Ahí está la jiribilla política. La presencia de los integrantes de la minibancada “Veracruz nos une”, ante casi 30 periodistas de la Asociación de Comunicadores de Veracruz (ACOVER), pareció medición de temperatura rumbo al 2030.
- En paralelo, Ana Rosa Valdés se declaró lista para una federal y se apresuró a decir que el PRI está como está porque ha habido mucho “desleal” que ha abandonado al partido que les dio todo. El comentario, por cierto, levantó cejas, pues junto a ella estaba Héctor que sin tapujos señaló que sí brincaría a otra coalición incluso dejando al PRI atrás, lo que a trastupijes quiso recomponer Ana Rosa, pero el daño estaba hecho. En unos pocos años se verá si Héctor brinca de partido y quienes hoy comparten el pan y la sal, se llamarán a sí mismos “desleales”.
- Por su parte, la diputada del PAN Monserrat Ortega, dejó sentir que el relevo en la dirigencia estatal Azul podría devolverle oxígeno al partido… y de paso colocarla en la antesala del mando.

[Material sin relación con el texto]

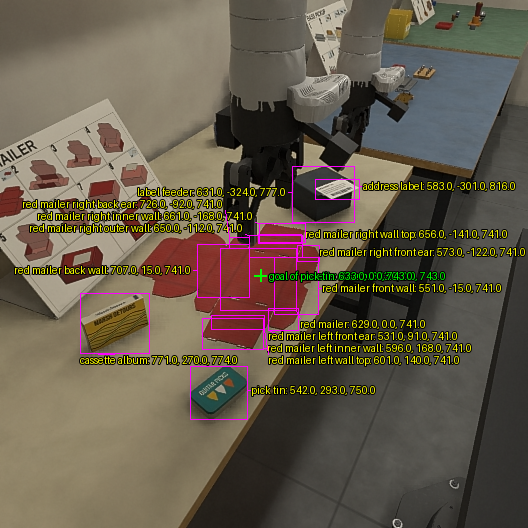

Fue, de los tres, la que convenció más por la congruencia entre su decir y su trayectoria, y seguro vendrán cosas interesantes con ella. No la pierda de vista.
Eso sí, hay que decirlo, detrás del “nada nuevo bajo el Sol” ya se mueven piezas que huelen a coalición, ruptura y candidaturas recicladas.
Lo que también es cierto es que el discurso que utilizan es popular y se ve que confían que los programas sociales que opera Morena no han impactado en la dirección del voto, como se ha visto en las elecciones municipales pasadas y hasta en la elección de agentes municipales, en las que muchos de los alcaldes de la coalición en el poder han demostrado poca penetración y fuerza política.
La pregunta es si, de persistir ese rumbo, la oposición podría regresar al poder como ya lo hizo el PRI después de dos sexenios panistas en los que parecía un cadáver andante.